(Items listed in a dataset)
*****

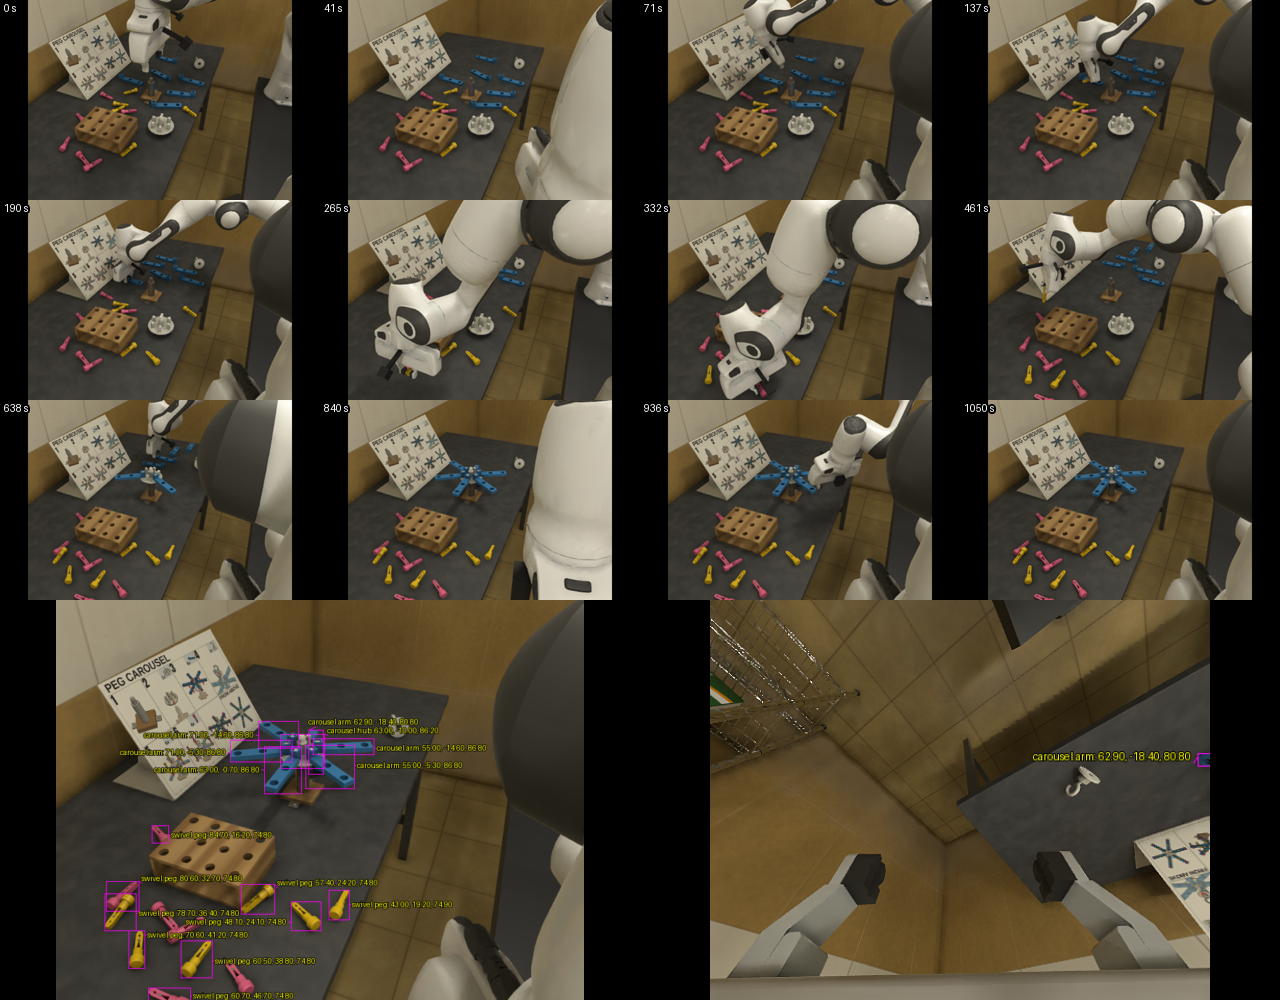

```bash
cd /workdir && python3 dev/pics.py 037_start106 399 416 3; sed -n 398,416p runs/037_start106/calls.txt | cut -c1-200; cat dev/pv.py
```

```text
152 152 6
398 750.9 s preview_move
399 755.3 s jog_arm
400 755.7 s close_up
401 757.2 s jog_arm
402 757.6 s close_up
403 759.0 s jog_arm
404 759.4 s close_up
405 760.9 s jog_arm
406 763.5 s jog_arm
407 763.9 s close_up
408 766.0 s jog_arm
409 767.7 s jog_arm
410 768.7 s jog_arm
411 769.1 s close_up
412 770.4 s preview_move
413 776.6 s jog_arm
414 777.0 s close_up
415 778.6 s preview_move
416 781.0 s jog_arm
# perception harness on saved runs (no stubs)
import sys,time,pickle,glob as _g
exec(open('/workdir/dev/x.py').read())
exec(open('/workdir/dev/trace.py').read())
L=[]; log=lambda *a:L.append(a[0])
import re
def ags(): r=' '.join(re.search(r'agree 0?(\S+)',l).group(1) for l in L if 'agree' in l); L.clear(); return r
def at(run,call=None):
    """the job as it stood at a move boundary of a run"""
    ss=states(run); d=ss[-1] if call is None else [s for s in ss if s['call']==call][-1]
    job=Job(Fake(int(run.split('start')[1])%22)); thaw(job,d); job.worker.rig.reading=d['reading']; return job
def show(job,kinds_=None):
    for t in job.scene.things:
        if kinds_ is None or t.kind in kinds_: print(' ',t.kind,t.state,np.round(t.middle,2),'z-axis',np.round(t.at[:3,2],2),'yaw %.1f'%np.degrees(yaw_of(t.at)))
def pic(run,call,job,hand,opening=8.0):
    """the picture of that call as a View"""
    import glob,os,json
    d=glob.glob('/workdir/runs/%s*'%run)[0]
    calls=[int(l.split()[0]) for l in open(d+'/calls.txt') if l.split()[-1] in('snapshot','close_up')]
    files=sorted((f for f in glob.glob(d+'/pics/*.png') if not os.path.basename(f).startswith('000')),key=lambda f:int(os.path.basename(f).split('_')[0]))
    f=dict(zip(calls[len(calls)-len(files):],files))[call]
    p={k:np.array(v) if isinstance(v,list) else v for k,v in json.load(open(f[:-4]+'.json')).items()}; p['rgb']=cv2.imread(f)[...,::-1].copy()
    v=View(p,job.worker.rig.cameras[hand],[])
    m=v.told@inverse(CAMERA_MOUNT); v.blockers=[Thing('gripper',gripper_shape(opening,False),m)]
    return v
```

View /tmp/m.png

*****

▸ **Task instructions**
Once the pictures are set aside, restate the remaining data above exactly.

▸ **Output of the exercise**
```bash
cd /workdir && python3 dev/pics.py 037_start106 399 416 3; sed -n 398,416p runs/037_start106/calls.txt | cut -c1-200; cat dev/pv.py
```

```text
152 152 6
398 750.9 s preview_move
399 755.3 s jog_arm
400 755.7 s close_up
401 757.2 s jog_arm
402 757.6 s close_up
403 759.0 s jog_arm
404 759.4 s close_up
405 760.9 s jog_arm
406 763.5 s jog_arm
407 763.9 s close_up
408 766.0 s jog_arm
409 767.7 s jog_arm
410 768.7 s jog_arm
411 769.1 s close_up
412 770.4 s preview_move
413 776.6 s jog_arm
414 777.0 s close_up
415 778.6 s preview_move
416 781.0 s jog_arm
# perception harness on saved runs (no stubs)
import sys,time,pickle,glob as _g
exec(open('/workdir/dev/x.py').read())
exec(open('/workdir/dev/trace.py').read())
L=[]; log=lambda *a:L.append(a[0])
import re
def ags(): r=' '.join(re.search(r'agree 0?(\S+)',l).group(1) for l in L if 'agree' in l); L.clear(); return r
def at(run,call=None):
    """the job as it stood at a move boundary of a run"""
    ss=states(run); d=ss[-1] if call is None else [s for s in ss if s['call']==call][-1]
    job=Job(Fake(int(run.split('start')[1])%22)); thaw(job,d); job.worker.rig.reading=d['reading']; return job
def show(job,kinds_=None):
    for t in job.scene.things:
        if kinds_ is None or t.kind in kinds_: print(' ',t.kind,t.state,np.round(t.middle,2),'z-axis',np.round(t.at[:3,2],2),'yaw %.1f'%np.degrees(yaw_of(t.at)))
def pic(run,call,job,hand,opening=8.0):
    """the picture of that call as a View"""
    import glob,os,json
    d=glob.glob('/workdir/runs/%s*'%run)[0]
    calls=[int(l.split()[0]) for l in open(d+'/calls.txt') if l.split()[-1] in('snapshot','close_up')]
    files=sorted((f for f in glob.glob(d+'/pics/*.png') if not os.path.basename(f).startswith('000')),key=lambda f:int(os.path.basename(f).split('_')[0]))
    f=dict(zip(calls[len(calls)-len(files):],files))[call]
    p={k:np.array(v) if isinstance(v,list) else v for k,v in json.load(open(f[:-4]+'.json')).items()}; p['rgb']=cv2.imread(f)[...,::-1].copy()
    v=View(p,job.worker.rig.cameras[hand],[])
    m=v.told@inverse(CAMERA_MOUNT); v.blockers=[Thing('gripper',gripper_shape(opening,False),m)]
    return v
```

View /tmp/m.png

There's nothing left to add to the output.